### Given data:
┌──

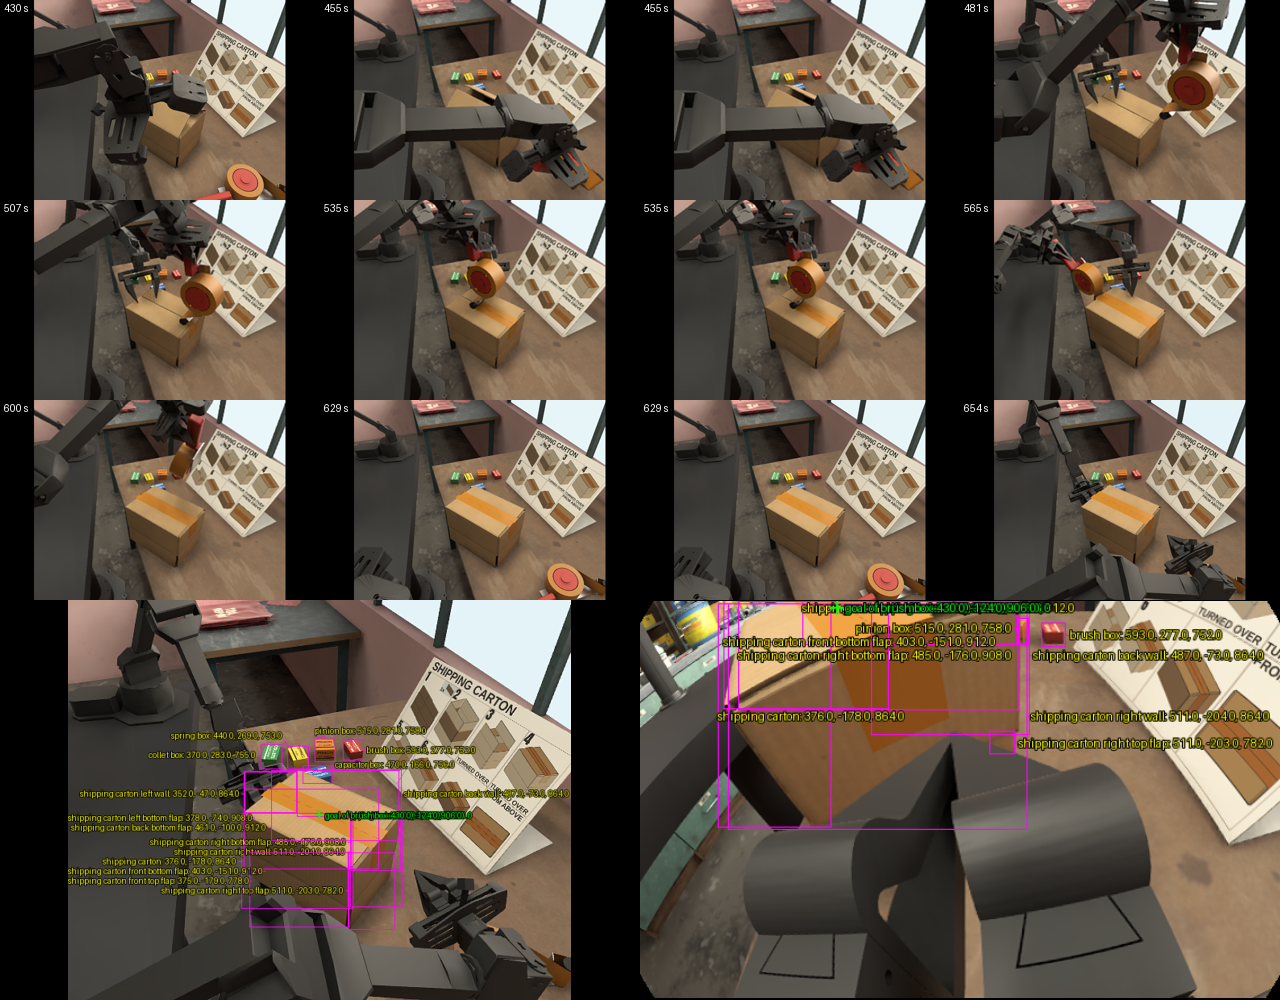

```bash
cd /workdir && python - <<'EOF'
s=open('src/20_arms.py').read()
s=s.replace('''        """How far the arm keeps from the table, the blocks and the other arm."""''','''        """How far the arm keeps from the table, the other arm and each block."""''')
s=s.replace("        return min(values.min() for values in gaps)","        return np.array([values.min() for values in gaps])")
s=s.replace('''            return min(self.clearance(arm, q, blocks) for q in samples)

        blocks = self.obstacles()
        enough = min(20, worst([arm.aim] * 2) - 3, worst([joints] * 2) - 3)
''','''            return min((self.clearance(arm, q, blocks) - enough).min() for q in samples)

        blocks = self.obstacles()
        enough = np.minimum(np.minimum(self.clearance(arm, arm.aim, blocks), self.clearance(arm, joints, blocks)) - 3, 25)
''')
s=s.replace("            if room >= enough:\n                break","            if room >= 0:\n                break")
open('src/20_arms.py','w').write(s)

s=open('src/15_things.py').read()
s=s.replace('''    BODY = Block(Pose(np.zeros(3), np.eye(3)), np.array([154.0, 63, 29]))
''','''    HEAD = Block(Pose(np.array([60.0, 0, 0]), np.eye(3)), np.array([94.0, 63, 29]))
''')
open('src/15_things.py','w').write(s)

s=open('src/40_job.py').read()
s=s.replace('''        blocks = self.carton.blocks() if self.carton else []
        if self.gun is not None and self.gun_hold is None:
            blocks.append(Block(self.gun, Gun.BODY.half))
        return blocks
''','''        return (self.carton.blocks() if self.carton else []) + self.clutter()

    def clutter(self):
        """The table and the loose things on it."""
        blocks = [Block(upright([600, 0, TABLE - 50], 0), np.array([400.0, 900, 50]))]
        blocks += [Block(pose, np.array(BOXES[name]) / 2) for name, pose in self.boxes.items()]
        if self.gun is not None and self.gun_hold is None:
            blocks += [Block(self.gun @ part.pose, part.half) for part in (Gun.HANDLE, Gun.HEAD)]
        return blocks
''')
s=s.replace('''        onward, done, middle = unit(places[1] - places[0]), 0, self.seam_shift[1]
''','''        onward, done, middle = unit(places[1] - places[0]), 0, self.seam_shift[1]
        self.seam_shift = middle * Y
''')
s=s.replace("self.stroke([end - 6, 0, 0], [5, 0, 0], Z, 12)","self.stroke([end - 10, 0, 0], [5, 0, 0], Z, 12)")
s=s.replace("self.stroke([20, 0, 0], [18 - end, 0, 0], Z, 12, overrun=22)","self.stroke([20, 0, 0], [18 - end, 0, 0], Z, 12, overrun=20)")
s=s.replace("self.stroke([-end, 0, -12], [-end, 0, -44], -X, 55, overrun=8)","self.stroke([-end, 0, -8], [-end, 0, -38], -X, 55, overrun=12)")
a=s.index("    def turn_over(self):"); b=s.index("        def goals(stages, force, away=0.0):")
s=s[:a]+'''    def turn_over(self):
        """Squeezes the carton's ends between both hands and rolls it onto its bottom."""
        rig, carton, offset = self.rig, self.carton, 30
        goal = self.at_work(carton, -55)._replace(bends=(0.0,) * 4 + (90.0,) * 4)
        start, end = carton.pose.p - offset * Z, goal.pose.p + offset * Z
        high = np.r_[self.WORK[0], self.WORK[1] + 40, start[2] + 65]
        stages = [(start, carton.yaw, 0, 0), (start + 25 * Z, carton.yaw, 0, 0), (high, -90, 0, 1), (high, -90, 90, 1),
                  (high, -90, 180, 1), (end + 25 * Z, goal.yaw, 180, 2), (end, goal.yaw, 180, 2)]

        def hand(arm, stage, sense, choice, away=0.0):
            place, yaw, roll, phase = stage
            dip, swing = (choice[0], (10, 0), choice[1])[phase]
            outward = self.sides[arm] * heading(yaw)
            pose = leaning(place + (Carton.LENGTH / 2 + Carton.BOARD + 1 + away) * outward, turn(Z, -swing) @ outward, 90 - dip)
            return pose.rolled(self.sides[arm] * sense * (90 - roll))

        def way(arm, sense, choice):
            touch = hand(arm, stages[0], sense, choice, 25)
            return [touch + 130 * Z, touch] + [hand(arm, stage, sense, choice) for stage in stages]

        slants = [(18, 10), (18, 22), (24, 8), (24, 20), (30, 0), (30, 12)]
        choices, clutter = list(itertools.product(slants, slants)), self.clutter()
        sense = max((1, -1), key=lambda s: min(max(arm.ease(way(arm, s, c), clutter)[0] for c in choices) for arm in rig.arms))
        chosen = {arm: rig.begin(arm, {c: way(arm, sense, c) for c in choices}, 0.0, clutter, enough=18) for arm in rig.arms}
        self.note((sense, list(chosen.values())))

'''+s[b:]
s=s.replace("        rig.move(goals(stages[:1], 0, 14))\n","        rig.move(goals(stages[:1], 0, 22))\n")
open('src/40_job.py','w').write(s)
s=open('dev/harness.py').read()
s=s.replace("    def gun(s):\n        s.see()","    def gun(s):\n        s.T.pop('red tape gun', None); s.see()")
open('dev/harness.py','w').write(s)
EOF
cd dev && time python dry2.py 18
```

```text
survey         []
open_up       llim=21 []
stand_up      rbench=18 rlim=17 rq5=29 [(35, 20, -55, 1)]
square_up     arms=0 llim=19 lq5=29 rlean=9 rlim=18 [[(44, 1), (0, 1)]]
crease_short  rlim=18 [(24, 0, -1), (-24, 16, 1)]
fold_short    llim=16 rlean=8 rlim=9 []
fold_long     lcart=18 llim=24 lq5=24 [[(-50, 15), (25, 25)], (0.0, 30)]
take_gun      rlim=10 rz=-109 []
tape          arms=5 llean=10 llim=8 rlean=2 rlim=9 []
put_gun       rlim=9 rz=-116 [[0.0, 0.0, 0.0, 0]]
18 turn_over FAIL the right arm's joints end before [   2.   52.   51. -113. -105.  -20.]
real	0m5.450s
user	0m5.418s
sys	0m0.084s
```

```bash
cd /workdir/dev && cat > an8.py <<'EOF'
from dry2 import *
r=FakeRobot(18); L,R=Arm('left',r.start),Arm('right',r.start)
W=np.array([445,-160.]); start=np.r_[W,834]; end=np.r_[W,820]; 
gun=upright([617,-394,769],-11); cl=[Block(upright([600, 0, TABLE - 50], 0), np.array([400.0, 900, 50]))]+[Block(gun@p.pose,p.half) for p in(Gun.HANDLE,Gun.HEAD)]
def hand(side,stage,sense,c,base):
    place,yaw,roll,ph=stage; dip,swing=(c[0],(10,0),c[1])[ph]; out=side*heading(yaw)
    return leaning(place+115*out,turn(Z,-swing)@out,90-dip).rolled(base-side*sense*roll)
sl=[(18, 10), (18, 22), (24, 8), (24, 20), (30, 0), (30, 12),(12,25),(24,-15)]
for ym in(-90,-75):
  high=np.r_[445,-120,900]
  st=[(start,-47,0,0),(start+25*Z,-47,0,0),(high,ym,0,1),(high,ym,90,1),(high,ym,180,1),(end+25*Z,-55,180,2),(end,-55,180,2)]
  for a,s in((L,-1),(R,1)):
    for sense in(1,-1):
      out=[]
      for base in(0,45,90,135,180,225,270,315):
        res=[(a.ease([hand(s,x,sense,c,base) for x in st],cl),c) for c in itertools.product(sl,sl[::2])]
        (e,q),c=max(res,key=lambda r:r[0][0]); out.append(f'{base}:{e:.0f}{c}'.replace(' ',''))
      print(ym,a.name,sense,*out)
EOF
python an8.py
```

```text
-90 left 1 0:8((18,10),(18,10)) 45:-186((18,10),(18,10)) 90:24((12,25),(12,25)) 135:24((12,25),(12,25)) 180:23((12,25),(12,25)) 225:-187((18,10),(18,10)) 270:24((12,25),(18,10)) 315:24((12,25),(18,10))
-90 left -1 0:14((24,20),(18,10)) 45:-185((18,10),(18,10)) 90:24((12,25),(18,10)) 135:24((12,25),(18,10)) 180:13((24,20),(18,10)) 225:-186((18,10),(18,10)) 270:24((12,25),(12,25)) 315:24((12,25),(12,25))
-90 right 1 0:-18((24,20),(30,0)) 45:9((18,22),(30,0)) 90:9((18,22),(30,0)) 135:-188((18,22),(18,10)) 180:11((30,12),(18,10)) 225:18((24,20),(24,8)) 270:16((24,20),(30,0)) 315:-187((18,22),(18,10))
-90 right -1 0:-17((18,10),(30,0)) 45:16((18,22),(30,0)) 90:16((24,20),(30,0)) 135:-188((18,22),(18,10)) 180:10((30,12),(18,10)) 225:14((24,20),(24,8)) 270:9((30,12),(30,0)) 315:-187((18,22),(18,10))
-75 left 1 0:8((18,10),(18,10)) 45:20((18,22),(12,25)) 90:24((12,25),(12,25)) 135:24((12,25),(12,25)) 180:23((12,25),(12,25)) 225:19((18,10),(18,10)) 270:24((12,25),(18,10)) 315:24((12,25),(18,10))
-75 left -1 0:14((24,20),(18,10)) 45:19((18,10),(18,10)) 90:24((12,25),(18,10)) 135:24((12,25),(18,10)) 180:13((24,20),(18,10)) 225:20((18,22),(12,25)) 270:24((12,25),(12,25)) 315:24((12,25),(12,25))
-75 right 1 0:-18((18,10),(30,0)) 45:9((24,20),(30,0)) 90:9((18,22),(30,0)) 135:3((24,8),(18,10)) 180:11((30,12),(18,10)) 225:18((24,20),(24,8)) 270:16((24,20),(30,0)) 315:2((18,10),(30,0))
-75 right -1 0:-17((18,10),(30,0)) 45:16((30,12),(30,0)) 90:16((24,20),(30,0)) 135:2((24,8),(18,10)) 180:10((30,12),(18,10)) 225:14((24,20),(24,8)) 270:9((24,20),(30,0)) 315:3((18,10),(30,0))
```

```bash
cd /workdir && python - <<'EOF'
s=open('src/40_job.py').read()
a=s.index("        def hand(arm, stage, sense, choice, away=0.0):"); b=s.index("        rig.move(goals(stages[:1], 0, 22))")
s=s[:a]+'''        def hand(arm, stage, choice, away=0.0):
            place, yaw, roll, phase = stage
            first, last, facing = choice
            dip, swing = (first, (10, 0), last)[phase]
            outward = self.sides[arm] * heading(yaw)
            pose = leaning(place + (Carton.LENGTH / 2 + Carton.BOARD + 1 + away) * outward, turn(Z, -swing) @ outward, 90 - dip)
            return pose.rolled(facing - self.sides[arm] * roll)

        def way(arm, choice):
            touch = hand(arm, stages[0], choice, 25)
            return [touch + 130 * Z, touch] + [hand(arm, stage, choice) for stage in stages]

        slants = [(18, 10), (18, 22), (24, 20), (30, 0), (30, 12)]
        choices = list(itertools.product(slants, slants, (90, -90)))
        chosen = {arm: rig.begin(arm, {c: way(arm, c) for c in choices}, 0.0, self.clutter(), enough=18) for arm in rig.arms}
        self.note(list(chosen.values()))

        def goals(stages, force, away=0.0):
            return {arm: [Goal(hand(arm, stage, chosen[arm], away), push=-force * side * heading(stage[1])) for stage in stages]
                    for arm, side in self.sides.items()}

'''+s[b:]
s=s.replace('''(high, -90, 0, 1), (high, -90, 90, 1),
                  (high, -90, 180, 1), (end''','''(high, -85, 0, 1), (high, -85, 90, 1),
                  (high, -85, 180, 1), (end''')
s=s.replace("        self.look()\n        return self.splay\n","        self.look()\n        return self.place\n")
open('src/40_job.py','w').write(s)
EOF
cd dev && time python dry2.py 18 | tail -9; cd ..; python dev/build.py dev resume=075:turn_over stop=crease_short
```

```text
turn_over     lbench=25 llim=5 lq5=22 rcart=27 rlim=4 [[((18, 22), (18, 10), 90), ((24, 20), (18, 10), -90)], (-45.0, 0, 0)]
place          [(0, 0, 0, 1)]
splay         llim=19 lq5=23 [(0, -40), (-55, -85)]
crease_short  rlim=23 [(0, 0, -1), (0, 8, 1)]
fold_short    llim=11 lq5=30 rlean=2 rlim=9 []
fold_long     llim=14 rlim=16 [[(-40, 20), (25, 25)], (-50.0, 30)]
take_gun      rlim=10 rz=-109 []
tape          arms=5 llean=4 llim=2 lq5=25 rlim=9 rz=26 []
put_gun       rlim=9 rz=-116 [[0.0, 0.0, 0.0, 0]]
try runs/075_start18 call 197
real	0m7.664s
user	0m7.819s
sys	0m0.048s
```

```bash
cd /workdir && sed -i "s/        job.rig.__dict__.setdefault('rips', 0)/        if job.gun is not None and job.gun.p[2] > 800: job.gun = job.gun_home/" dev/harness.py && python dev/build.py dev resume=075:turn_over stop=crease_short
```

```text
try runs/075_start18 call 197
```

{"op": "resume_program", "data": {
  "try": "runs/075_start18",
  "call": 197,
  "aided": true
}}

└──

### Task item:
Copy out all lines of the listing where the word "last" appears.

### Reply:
            first, last, facing = choice
            dip, swing = (first, (10, 0), last)[phase]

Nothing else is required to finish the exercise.